This morning I went to see my very awesome dermatologist, Dr. Hsu, who used her freeze-ray gun to zap a number of moles and blemishes on my person (I did complain that I always leave her feeling like I've been electrocuted). As she was zapping me, I was making little "pew-pew" noises in my head, mostly to distract myself from the discomfort. I got to thinking about STAR WARS and I realized something.
They should have never made those prequels.
Before I'm branded a heretic, hear me out. I have two reasons for my statement (and sincere apologies to Mr. Lucas, I still love the storyline).
1. The first trilogy had elements to it that made it immensely entertaining.
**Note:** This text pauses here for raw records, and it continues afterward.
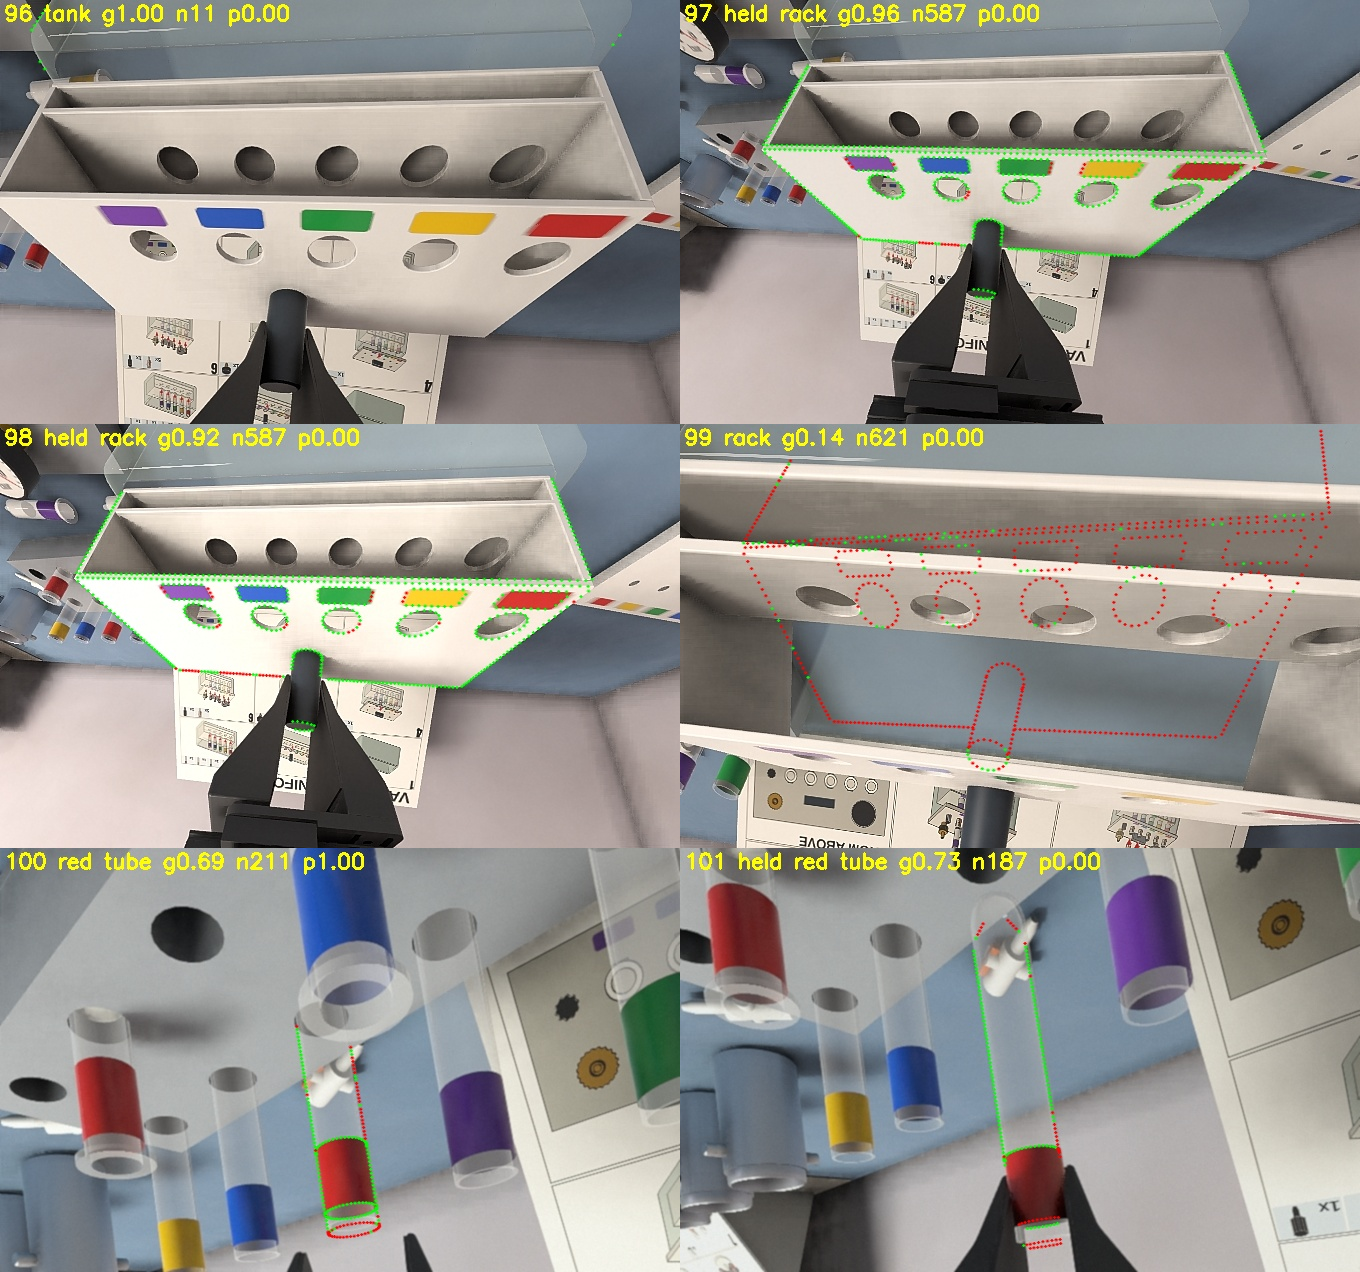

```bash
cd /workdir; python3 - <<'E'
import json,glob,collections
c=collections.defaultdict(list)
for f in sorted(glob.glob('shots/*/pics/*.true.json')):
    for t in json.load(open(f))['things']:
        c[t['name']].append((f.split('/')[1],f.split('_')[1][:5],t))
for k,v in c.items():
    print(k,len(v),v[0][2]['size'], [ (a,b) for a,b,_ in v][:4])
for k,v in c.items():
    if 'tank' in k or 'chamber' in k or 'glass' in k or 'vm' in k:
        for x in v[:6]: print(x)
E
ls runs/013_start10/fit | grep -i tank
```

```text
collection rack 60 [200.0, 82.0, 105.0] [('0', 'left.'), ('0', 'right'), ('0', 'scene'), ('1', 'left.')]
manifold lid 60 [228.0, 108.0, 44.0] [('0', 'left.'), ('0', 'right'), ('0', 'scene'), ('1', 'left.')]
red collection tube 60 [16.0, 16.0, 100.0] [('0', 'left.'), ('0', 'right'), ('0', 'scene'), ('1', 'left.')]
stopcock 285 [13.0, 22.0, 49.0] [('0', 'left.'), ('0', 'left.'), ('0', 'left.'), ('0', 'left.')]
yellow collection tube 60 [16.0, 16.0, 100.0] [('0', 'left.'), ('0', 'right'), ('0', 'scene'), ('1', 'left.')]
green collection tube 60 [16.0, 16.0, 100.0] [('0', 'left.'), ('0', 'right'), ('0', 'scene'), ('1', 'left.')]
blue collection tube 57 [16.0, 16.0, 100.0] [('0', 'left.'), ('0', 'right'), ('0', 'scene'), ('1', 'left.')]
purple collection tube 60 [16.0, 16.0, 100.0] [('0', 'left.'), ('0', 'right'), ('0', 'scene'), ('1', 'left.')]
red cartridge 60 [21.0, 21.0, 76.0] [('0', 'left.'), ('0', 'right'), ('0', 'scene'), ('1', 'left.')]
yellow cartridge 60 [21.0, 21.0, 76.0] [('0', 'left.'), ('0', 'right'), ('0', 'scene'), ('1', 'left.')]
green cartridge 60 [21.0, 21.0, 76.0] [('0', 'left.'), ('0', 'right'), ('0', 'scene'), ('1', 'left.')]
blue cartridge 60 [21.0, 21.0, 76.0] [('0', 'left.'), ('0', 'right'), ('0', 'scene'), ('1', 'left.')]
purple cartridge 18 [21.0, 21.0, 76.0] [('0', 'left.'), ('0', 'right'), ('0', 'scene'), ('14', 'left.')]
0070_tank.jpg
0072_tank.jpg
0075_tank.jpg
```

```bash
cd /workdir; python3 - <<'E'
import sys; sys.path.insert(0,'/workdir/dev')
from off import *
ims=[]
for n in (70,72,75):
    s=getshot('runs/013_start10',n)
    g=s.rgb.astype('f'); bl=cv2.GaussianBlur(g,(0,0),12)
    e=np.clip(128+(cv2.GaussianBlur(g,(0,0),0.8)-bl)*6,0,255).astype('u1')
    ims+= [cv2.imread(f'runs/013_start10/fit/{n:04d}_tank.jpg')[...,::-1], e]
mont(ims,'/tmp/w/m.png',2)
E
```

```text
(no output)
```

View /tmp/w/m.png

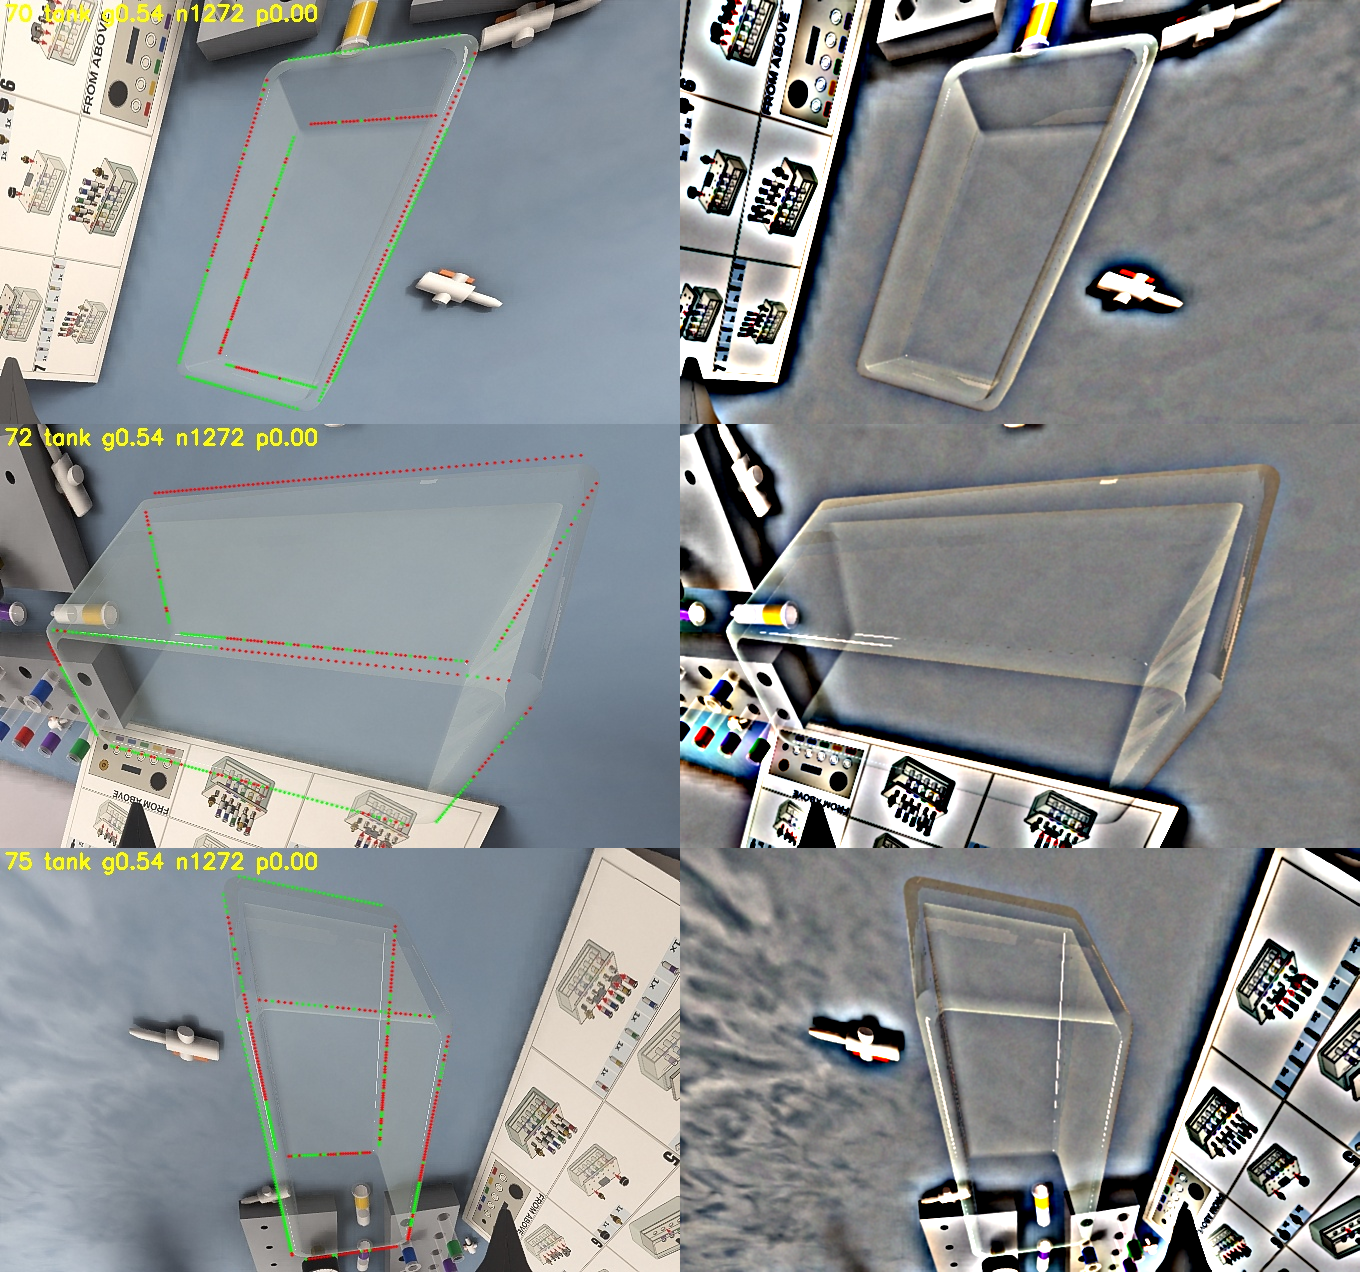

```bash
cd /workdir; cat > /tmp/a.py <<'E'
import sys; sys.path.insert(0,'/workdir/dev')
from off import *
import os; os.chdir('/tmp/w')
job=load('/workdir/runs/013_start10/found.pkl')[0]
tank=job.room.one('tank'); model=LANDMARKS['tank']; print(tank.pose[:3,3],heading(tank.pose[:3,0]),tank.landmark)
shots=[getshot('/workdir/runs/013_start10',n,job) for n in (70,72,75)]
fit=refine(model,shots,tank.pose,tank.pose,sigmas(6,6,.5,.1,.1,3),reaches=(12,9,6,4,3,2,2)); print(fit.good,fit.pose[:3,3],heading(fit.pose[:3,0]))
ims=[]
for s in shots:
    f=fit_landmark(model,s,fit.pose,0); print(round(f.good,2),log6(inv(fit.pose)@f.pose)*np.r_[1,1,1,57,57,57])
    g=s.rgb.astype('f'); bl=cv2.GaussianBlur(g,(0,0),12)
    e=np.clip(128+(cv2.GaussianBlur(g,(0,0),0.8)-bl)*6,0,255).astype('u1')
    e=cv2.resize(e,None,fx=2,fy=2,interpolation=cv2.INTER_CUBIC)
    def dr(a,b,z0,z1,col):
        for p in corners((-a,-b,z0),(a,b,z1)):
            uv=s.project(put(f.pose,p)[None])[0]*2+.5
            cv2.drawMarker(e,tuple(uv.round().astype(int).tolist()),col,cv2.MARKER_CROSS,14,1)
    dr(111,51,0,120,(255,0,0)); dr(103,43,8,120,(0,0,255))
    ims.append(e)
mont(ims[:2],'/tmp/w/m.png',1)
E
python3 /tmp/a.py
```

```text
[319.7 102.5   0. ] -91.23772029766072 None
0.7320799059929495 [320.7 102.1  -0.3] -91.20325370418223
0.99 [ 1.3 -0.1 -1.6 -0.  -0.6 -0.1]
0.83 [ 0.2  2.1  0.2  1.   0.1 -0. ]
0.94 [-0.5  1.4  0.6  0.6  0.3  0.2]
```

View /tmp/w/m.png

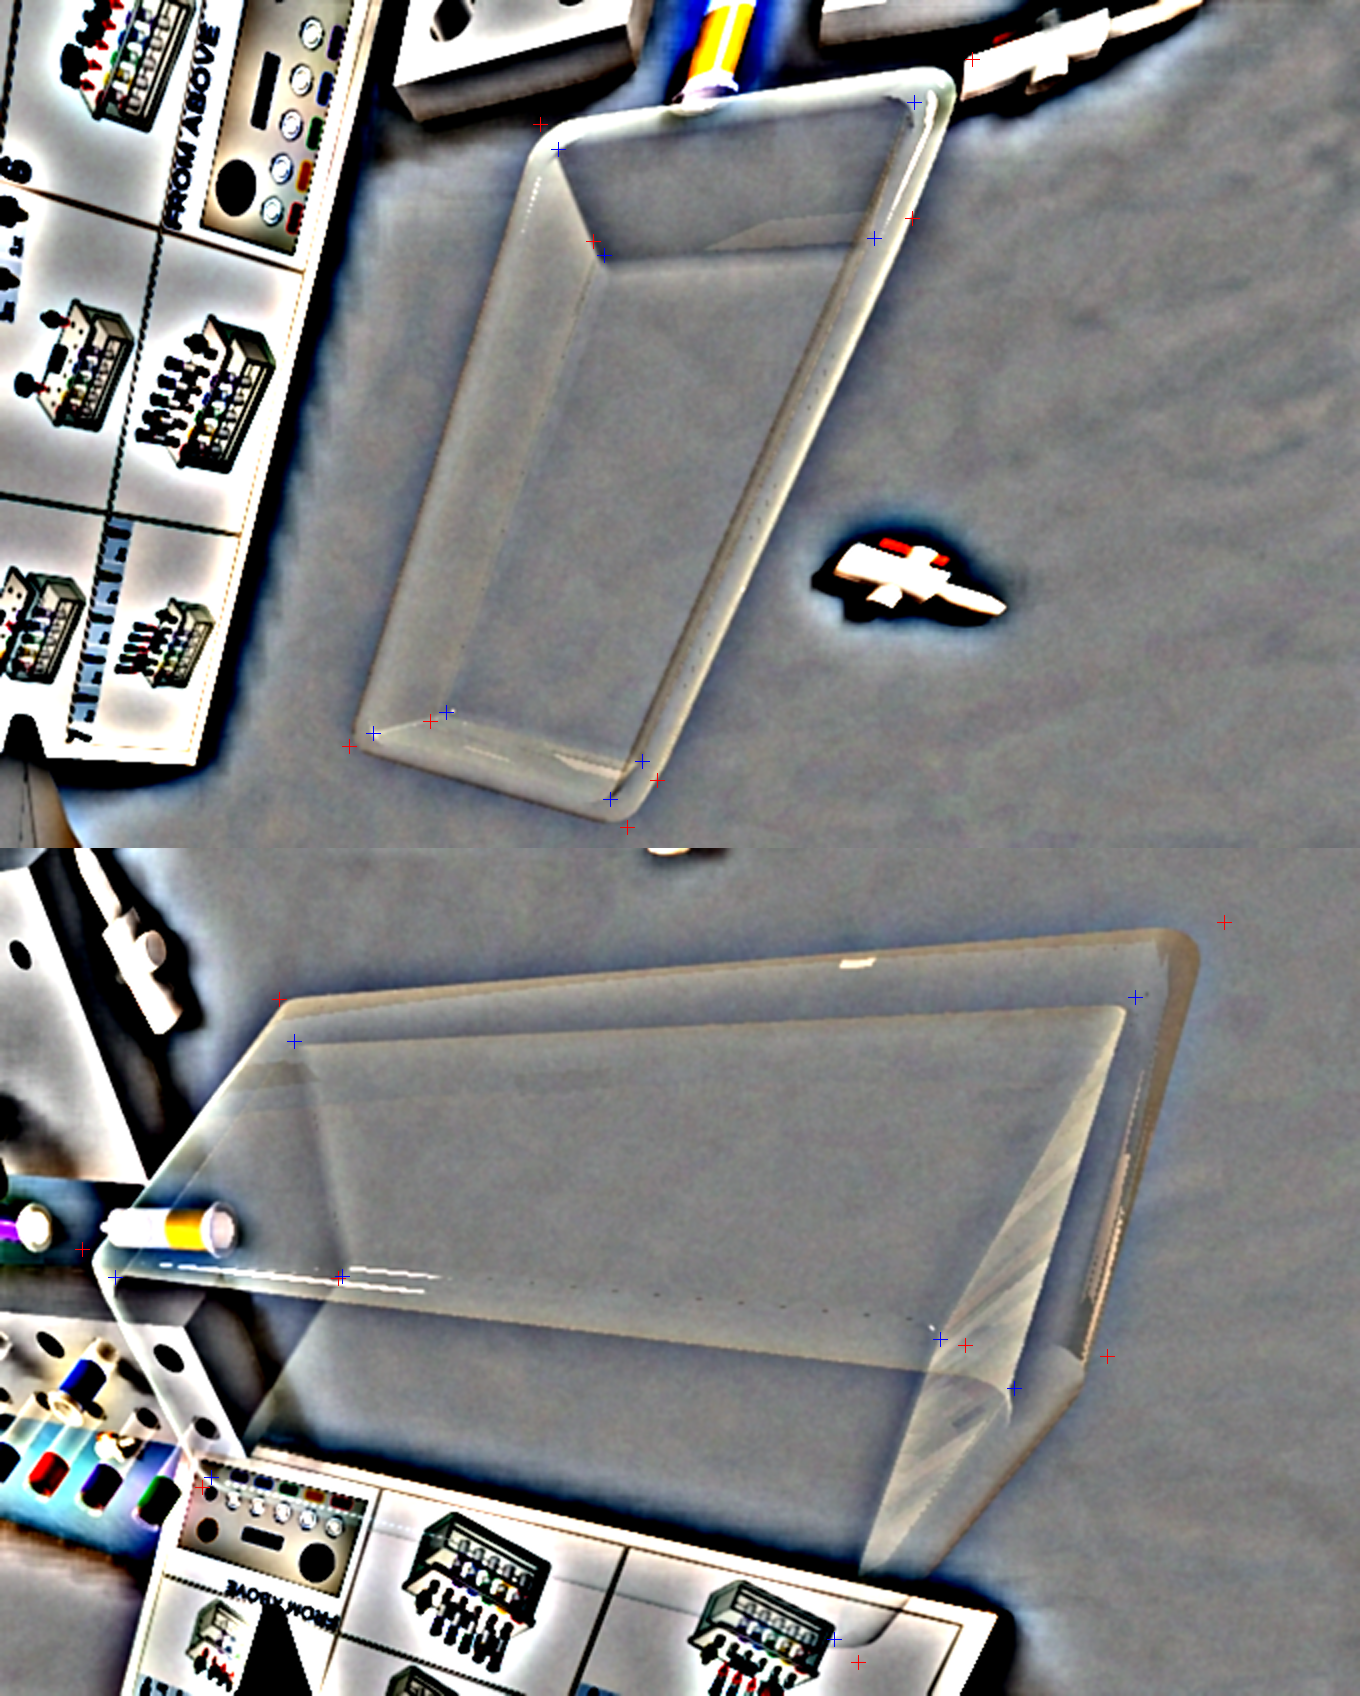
It was action/adventure, a space Western-Samurai movie, full of pew-pew fights with lively banter in between. We went with this story happily, giddily, because we knew that the hero and his plucky band of rebels would win. Good would triumph over evil. We were not disappointed.
The prequel is all about Anakin's descent into Vader, the destruction of the Jedi, and the rise of the Empire. It is not a happy story. The hero does not win because there is no hero. It's grim on top of grim with a side of grim. The pew-pew fighting wasn't adventurous fun, it was a desperate struggle to survive. And let's just forget Jar Jar ever happened. He was the only comic relief and he wasn't funny.
I get it--this is the only story to be told, the story of how things came to be the way they were before Luke Skywalker looked up at the double moons and chafed against life as a farm boy. Which leads me to...
2. At the end of all discussions, the prequel trilogy is backstory. It's a prologue. How many of you actually read a prologue in a book? True confession: I'll read them if they're 1-2 pages and not italicized. If I see one going on longer, I skip it. Sometimes I skip the whole book.
|Blah Blah Blah.|
What are we writers told about writing backstory? You don't plop it all into the front of the book, or any place in the book, in a big lump of "here's what happened before Chapter 1." You sprinkle it throughout the story, using it right before it's needed. There is no need to give me several pages describing your character's PTSD prior to Chapter 1 if I need to connect with that PTSD in Chapter 10.
You certainly don't need three movies to explain it.
By the end of the RETURN OF THE JEDI, I had received all the backstory I needed. Empire bad, Rebels good. Vader bad, Jedi good. Vader is Luke's father, Luke rejects Dark Side, Good conquers Evil. Did the prequels tell me anything else I needed to know?
I think not, although I guess your mileage may vary.